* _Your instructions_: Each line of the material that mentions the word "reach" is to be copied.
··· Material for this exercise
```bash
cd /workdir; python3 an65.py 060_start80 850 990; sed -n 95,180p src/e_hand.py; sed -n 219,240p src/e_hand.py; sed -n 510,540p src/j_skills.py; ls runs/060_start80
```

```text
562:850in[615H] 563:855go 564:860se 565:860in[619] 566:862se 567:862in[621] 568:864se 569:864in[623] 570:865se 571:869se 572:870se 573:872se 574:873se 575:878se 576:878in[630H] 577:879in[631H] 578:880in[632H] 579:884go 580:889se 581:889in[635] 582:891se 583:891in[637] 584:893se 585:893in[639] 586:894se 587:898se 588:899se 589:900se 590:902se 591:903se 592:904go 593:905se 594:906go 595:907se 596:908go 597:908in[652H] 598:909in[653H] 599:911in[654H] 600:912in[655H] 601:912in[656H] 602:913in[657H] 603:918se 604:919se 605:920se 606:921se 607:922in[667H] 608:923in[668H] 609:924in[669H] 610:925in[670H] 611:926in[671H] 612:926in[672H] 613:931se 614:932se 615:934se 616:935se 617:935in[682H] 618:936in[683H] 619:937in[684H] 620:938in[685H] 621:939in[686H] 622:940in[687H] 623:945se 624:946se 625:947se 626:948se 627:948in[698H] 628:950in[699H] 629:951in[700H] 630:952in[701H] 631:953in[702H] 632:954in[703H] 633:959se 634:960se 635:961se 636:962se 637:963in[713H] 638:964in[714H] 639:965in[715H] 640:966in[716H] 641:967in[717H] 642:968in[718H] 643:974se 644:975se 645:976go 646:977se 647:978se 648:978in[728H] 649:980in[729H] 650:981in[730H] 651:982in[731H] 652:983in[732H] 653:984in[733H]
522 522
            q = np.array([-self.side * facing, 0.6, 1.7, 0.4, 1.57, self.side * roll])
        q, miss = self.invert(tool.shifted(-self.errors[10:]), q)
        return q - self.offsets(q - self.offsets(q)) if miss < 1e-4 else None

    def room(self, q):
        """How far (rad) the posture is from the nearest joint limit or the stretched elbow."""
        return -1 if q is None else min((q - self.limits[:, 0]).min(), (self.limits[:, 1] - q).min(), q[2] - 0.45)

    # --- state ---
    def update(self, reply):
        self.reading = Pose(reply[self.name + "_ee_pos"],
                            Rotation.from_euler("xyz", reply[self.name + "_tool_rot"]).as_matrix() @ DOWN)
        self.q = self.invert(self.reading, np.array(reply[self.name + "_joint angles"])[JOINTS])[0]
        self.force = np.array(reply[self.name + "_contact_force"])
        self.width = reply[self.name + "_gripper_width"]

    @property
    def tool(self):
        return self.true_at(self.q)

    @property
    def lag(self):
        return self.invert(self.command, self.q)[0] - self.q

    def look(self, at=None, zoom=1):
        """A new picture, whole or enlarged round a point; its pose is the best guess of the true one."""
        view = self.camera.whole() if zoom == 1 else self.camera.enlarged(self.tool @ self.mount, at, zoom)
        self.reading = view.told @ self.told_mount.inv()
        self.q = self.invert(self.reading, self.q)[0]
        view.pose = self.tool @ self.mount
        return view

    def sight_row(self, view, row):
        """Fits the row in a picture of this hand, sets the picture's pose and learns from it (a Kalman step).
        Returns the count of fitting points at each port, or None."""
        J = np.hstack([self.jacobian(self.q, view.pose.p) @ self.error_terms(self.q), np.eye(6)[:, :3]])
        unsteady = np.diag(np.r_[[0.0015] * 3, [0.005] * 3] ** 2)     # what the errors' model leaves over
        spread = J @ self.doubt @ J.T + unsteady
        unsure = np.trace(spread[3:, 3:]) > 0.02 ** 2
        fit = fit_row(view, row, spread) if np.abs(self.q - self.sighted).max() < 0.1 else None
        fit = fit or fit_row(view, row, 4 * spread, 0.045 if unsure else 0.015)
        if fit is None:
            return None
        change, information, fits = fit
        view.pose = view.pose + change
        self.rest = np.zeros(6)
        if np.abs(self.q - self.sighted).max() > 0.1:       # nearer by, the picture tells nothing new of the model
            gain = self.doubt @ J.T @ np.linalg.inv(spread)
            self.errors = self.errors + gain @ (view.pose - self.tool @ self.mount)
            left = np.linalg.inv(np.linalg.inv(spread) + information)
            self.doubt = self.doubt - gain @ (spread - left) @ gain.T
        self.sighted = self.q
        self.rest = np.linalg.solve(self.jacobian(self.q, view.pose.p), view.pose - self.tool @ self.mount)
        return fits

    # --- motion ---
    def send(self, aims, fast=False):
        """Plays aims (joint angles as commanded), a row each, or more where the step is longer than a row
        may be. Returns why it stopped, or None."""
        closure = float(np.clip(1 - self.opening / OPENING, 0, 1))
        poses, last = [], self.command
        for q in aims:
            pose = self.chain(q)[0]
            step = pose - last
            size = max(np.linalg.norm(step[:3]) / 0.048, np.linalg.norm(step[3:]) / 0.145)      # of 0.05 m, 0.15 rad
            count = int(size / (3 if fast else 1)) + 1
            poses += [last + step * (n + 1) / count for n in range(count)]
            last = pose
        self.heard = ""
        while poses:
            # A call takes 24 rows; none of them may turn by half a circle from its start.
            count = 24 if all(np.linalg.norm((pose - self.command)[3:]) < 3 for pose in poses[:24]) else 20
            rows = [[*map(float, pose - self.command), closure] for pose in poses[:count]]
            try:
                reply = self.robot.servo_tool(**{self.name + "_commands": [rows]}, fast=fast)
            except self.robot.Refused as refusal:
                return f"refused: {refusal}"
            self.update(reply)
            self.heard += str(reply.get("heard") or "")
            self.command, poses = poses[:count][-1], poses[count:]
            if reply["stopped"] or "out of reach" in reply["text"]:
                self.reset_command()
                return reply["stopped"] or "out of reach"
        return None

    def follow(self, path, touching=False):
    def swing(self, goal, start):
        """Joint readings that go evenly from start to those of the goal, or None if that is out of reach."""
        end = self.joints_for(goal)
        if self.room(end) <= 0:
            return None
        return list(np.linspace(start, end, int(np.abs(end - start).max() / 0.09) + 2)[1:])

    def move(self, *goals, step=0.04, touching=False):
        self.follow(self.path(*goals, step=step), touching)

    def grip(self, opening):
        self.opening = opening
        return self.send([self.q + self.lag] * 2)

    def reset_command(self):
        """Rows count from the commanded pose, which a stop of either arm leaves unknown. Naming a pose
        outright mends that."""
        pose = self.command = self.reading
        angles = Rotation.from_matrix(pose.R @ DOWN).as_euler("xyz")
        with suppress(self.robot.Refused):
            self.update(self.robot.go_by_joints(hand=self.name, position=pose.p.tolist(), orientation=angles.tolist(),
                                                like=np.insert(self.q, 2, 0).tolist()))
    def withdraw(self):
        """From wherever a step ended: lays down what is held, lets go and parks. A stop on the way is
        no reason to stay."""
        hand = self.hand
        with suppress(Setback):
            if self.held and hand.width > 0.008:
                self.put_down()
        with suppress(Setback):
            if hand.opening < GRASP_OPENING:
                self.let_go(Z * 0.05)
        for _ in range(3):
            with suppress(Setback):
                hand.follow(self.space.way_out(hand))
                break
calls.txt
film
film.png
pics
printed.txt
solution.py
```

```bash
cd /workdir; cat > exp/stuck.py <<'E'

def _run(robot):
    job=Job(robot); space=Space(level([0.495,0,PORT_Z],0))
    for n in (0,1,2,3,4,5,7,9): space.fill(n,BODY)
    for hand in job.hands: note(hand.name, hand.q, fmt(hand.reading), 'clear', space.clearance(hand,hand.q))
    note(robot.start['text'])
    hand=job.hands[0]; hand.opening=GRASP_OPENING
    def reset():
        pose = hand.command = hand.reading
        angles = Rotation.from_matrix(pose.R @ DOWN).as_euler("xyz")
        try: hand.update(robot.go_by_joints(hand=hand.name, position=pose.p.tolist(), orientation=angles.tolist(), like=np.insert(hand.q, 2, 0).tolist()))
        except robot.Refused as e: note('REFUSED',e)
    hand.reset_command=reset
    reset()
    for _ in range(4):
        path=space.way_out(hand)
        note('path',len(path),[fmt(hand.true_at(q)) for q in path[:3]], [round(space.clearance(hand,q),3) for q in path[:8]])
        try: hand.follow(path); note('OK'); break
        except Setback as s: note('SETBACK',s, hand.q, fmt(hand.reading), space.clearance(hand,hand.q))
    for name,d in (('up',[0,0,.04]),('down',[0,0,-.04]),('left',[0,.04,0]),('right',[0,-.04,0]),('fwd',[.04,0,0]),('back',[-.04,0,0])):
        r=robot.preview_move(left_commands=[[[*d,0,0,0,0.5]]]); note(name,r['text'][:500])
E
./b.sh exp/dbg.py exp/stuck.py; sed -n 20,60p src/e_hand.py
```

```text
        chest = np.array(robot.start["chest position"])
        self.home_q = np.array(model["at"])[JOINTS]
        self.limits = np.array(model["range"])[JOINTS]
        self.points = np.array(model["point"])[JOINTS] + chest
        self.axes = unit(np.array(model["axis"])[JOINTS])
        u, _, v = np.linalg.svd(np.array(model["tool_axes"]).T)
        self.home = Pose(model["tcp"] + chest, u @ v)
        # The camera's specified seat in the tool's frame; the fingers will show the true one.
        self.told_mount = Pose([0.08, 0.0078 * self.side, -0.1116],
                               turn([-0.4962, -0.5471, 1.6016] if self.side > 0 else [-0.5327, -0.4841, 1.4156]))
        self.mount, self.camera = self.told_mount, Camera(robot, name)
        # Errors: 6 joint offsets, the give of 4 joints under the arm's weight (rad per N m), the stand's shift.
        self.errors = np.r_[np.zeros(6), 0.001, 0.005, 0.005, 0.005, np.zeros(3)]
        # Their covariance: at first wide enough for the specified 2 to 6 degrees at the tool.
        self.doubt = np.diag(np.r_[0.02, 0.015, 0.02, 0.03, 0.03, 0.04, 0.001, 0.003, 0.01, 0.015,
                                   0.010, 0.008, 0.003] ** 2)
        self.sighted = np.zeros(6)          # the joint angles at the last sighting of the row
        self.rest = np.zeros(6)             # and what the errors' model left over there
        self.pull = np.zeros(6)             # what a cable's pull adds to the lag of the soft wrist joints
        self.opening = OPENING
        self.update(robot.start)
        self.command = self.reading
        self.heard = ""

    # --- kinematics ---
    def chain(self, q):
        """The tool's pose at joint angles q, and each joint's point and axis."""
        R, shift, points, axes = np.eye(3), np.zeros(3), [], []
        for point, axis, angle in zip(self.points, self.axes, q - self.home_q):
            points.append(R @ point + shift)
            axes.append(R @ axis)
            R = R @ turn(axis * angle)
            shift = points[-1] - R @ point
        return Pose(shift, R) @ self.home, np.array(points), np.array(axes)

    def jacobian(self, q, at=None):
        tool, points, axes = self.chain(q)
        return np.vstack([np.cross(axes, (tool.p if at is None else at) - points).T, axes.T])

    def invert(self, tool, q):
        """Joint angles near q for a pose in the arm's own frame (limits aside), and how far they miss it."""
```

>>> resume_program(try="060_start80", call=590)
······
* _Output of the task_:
            if reply["stopped"] or "out of reach" in reply["text"]:
                return reply["stopped"] or "out of reach"
        """Joint readings that go evenly from start to those of the goal, or None if that is out of reach."""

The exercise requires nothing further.